Intorno allo scorso Natale, in una seduta di terapia Giorgio racconta di aver ricevuto da suo padre, quasi novantenne, come regalo “speciale” un diario della propria vita, in cui una parte iniziale era dedicata alla sua infanzia. Giorgio legge così i dettagli di quello che sapeva essere successo, ma senza essere stato in grado di apprezzarne l’impatto su di lui e sulla propria storia. Suo padre, di origine ebrea polacca, al termine della Seconda Guerra Mondiale era stato deportato ‒ ancora bambino ‒ in un campo di prigionia nazista. Nel diario il padre le racconta gli spaventi e il terrore che lui aveva provato negli anni di prigionia. Giorgio nelle sedute successive elabora come il pericolo, e la sua esperienza senza protezioni, avesse profondamente colpito suo padre e comprende, e muove i primi passi verso il suo perdono, le ragioni che lo avevano mosso a esporlo a pericoli enormi “per il suo bene”, perché non si trovasse “indifeso” come si era trovato lui durante la prigionia e la separazione dalla famiglia.
Nell’anno che è seguito, Giorgio ha continuato a rileggere la propria vita e i problemi della quotidianità in termini di possibilità di proteggersi. Aspetta questo Natale per incontrare il cugino, ed affrontare in modo assertivo come e quando avrebbe avuto indietro il proprio prestito.
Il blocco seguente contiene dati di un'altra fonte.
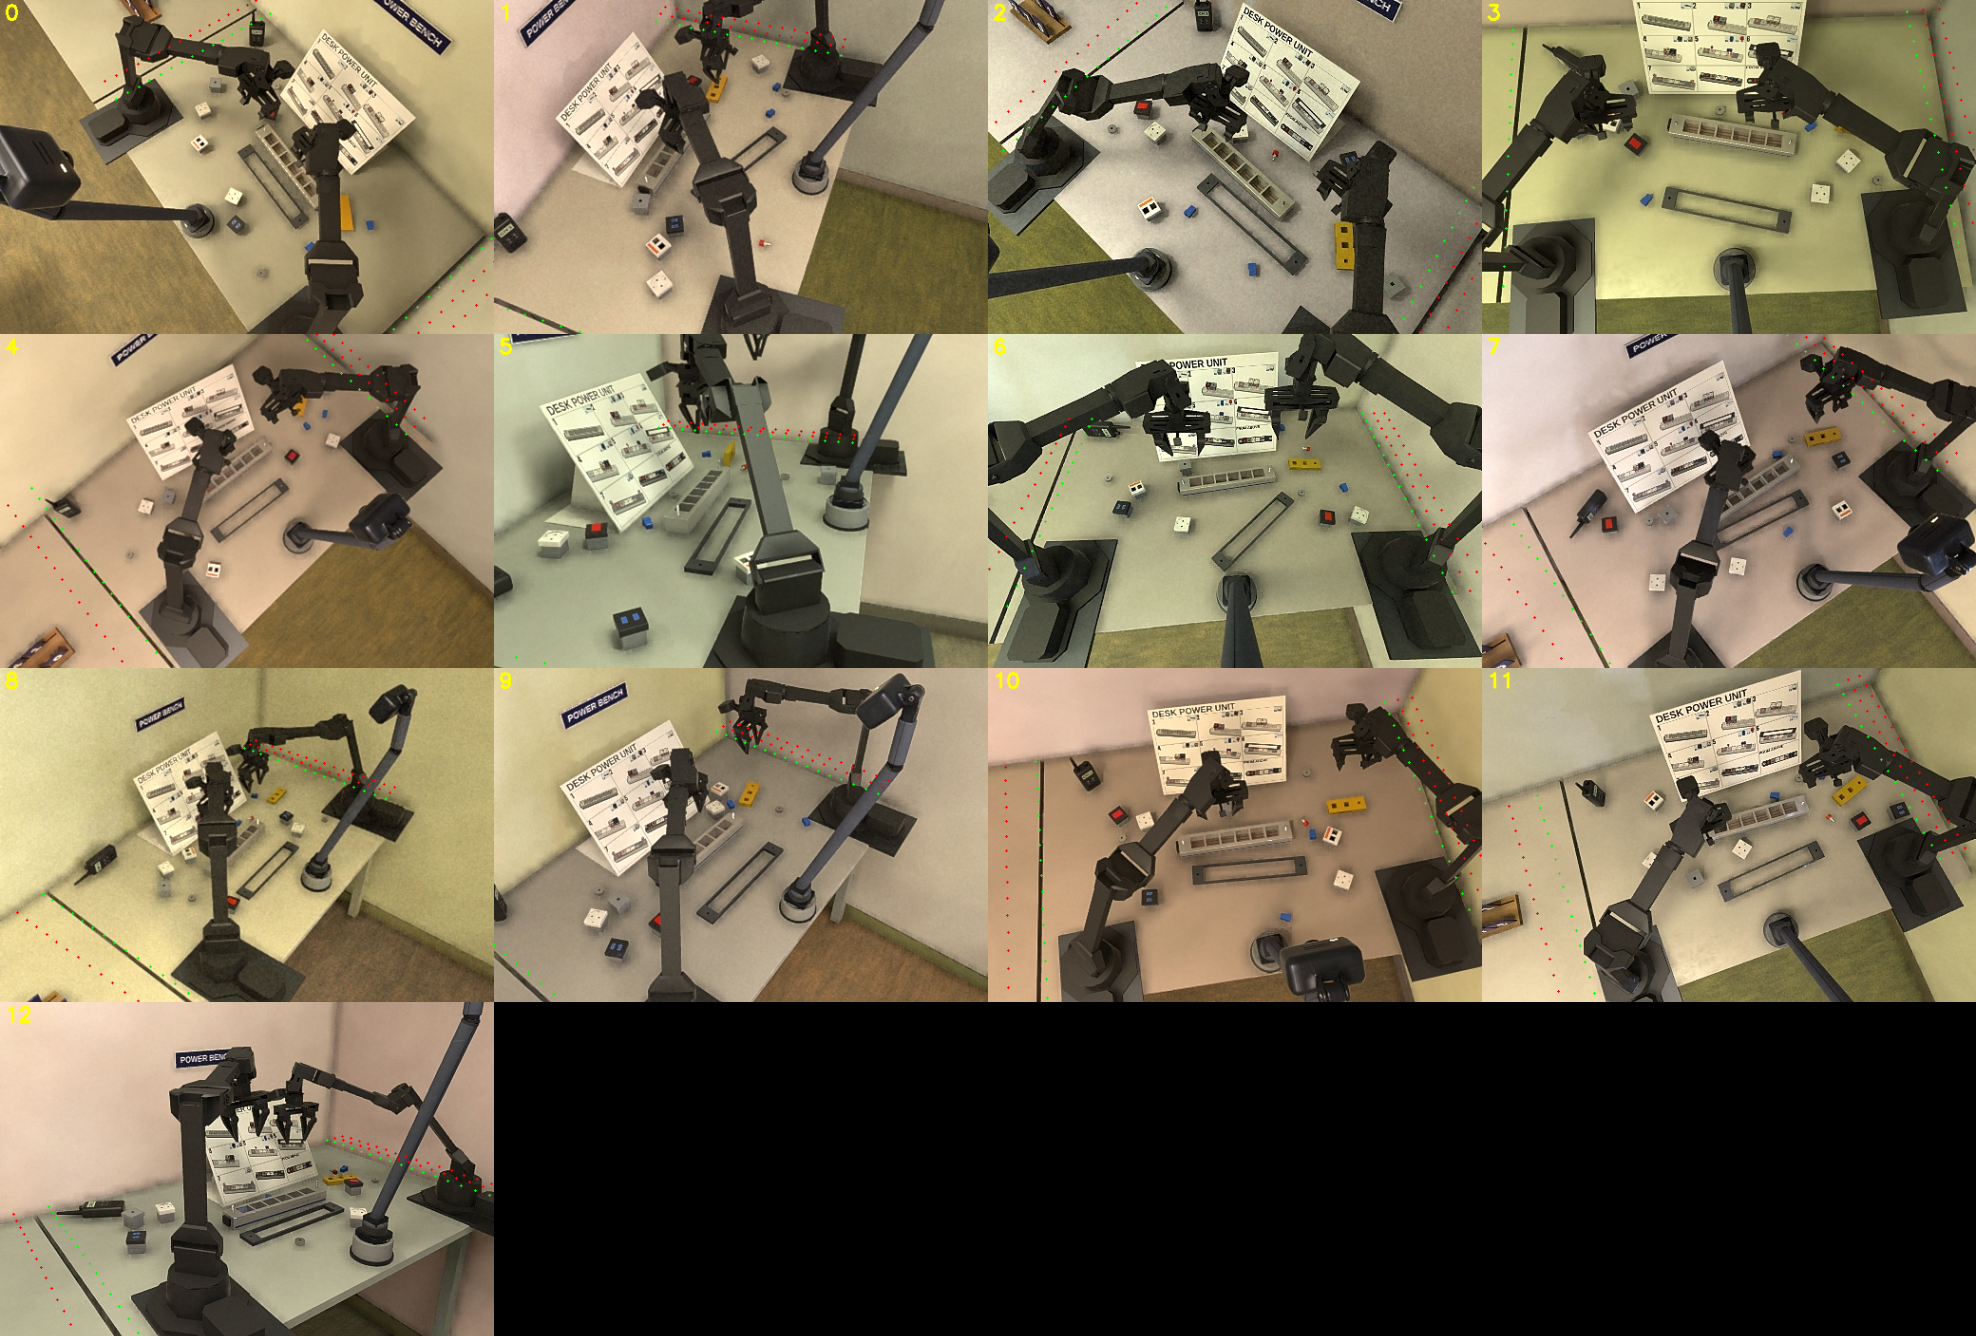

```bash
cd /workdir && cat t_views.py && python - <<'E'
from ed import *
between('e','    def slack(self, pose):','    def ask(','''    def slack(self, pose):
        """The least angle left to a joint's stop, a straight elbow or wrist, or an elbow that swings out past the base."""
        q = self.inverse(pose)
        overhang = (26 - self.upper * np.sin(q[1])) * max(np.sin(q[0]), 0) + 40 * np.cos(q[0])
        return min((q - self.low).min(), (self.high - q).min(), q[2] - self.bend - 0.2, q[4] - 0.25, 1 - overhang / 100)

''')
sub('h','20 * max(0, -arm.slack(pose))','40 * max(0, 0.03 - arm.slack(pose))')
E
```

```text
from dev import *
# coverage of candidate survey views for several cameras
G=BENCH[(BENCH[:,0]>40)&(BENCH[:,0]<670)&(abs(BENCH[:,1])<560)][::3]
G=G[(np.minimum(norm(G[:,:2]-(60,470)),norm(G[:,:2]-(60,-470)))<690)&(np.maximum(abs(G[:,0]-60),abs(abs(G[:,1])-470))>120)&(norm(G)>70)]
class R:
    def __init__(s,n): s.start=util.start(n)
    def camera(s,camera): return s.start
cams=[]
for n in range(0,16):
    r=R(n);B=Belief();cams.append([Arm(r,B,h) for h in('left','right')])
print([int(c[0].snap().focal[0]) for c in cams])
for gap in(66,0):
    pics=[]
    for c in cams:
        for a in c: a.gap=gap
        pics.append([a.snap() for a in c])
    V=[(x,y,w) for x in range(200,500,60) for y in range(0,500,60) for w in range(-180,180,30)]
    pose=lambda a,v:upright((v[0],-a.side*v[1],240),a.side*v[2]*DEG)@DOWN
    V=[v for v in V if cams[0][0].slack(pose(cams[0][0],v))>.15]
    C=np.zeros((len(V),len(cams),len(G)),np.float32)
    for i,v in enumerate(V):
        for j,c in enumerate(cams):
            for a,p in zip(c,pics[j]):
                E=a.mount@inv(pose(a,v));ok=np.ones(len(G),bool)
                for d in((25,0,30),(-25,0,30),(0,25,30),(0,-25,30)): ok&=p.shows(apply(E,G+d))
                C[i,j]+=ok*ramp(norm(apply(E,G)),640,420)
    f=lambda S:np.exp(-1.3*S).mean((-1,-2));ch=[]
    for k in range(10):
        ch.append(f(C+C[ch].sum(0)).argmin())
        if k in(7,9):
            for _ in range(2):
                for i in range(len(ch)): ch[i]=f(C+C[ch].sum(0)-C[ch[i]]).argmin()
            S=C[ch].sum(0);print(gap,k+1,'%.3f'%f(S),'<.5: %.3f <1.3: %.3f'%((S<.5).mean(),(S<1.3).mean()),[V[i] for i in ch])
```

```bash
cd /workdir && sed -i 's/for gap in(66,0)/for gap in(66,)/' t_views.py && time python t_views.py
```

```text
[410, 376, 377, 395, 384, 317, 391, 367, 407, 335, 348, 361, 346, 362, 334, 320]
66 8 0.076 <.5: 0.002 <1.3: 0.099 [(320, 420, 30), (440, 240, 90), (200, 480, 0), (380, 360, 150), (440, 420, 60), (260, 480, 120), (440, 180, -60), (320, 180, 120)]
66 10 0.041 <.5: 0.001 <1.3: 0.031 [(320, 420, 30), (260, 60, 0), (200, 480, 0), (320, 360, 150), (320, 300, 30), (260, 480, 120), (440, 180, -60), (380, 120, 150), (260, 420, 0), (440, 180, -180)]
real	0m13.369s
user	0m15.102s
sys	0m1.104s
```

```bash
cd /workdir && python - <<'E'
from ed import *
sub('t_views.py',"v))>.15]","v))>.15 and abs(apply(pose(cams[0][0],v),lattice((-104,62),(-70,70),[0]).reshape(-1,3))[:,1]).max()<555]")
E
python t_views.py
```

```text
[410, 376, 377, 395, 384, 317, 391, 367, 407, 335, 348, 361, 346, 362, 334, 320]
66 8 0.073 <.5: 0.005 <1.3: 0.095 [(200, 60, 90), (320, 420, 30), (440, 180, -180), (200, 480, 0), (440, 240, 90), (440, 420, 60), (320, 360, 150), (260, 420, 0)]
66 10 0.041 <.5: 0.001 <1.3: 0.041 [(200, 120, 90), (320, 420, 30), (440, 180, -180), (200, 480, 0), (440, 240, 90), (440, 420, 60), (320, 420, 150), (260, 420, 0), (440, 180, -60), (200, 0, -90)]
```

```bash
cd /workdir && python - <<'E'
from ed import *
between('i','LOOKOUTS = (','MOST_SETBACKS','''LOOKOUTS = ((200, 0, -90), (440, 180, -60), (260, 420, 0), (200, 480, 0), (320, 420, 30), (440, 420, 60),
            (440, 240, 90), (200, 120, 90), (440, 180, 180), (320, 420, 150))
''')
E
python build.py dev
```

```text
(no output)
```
L’Assessment Terapeutico (AT) è un percorso clinico semi-strutturato di adulti (Finn, 1994, 1996), coppie (Finn, 2005) famiglie con bambini e/o adolescenti (Smith, Handler e Nash, 2010 Tharinger et al., 2009).
L’Assessment Terapeutico rappresenta una particolare modalità di valutazione psicologica collaborativa che, attraverso una ricostruzione della storia personale del cliente, ne prende in considerazione i punti di forza, le problematiche, le relazioni e le esperienze significative mettendo al centro sia ciò che emerge nella relazione con il clinico sia quanto emerso dai dati dei test. Questi ultimi possono essere utilizzati non solo per classificare o fare diagnosi in senso tradizionale, ma anche a scopo terapeutico con la convinzione che i test rappresentino strumenti adatti per sostenere gli "insight" dei clienti e che possano quindi favorire un cambiamento e una rielaborazione dei loro vissuti. Nel caso di clienti adulti, l’assessment assume una valenza terapeutica in quanto sostiene un diverso modo di vedere sé, gli altri e le proprie relazioni, mira all’integrazione di emozioni dissociate e quindi alla riscrittura della narrazione di sé in senso più armonico, coerente e compassionevole.